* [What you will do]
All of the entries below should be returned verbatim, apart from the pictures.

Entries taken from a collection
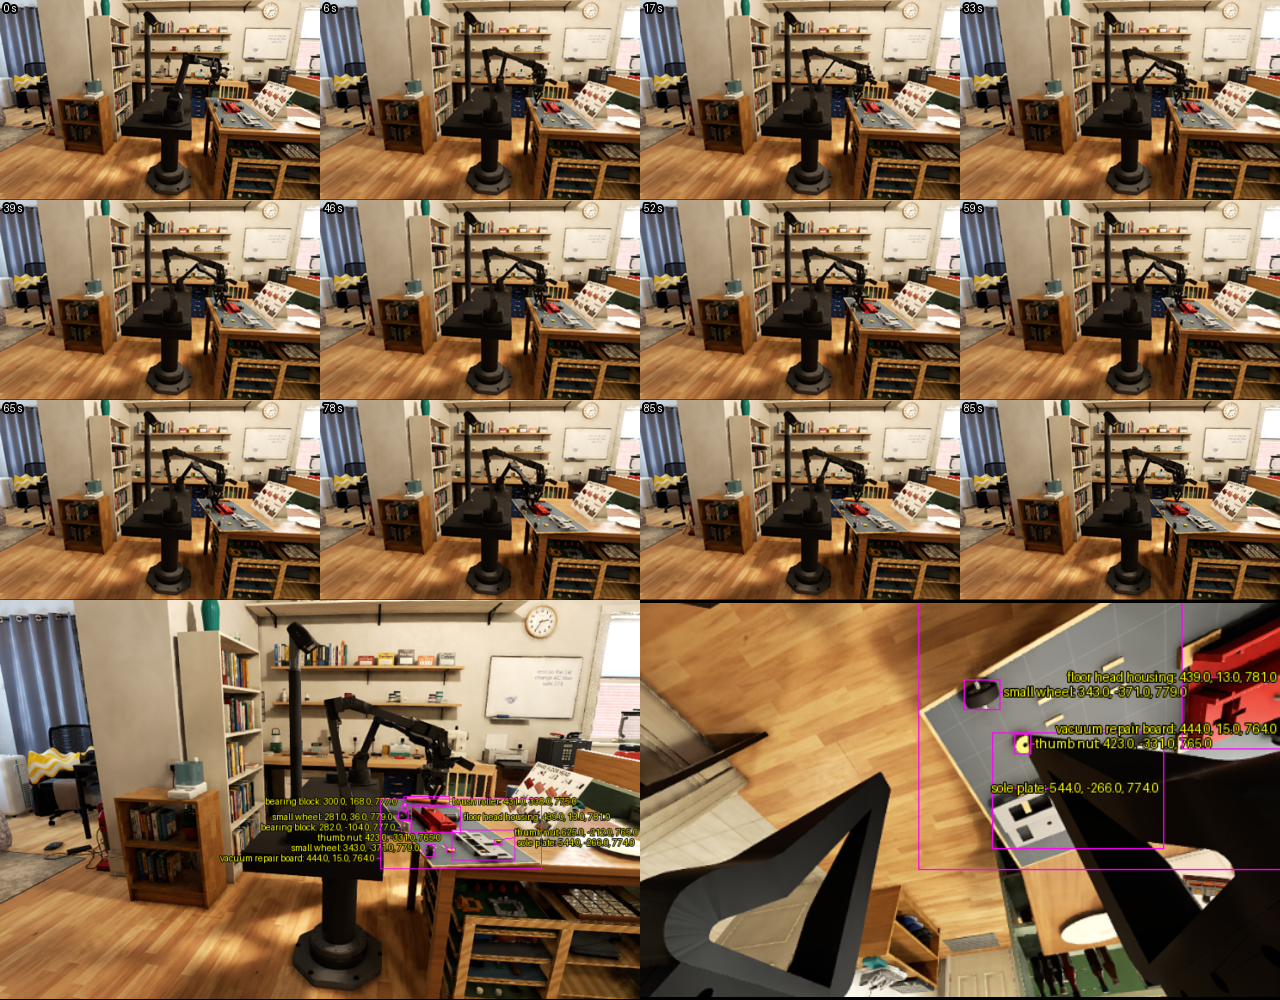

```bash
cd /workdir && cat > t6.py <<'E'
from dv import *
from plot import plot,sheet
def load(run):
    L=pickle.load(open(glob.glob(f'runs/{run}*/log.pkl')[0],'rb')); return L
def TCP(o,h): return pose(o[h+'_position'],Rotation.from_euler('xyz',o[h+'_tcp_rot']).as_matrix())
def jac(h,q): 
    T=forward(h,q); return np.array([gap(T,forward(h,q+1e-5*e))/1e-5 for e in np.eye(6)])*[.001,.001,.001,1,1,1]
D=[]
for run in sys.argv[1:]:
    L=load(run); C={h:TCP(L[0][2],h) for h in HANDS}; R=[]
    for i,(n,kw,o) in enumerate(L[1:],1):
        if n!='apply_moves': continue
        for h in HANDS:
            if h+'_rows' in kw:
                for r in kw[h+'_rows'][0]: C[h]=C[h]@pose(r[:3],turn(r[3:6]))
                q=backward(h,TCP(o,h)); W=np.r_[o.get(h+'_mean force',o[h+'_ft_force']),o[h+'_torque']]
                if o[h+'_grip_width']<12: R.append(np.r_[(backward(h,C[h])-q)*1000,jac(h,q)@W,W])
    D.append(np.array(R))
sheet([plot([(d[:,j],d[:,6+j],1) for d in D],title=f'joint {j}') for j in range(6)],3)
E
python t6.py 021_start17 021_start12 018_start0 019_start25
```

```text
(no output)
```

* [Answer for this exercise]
```bash
cd /workdir && cat > t6.py <<'E'
from dv import *
from plot import plot,sheet
def load(run):
    L=pickle.load(open(glob.glob(f'runs/{run}*/log.pkl')[0],'rb')); return L
def TCP(o,h): return pose(o[h+'_position'],Rotation.from_euler('xyz',o[h+'_tcp_rot']).as_matrix())
def jac(h,q): 
    T=forward(h,q); return np.array([gap(T,forward(h,q+1e-5*e))/1e-5 for e in np.eye(6)])*[.001,.001,.001,1,1,1]
D=[]
for run in sys.argv[1:]:
    L=load(run); C={h:TCP(L[0][2],h) for h in HANDS}; R=[]
    for i,(n,kw,o) in enumerate(L[1:],1):
        if n!='apply_moves': continue
        for h in HANDS:
            if h+'_rows' in kw:
                for r in kw[h+'_rows'][0]: C[h]=C[h]@pose(r[:3],turn(r[3:6]))
                q=backward(h,TCP(o,h)); W=np.r_[o.get(h+'_mean force',o[h+'_ft_force']),o[h+'_torque']]
                if o[h+'_grip_width']<12: R.append(np.r_[(backward(h,C[h])-q)*1000,jac(h,q)@W,W])
    D.append(np.array(R))
sheet([plot([(d[:,j],d[:,6+j],1) for d in D],title=f'joint {j}') for j in range(6)],3)
E
python t6.py 021_start17 021_start12 018_start0 019_start25
```

```text
(no output)
```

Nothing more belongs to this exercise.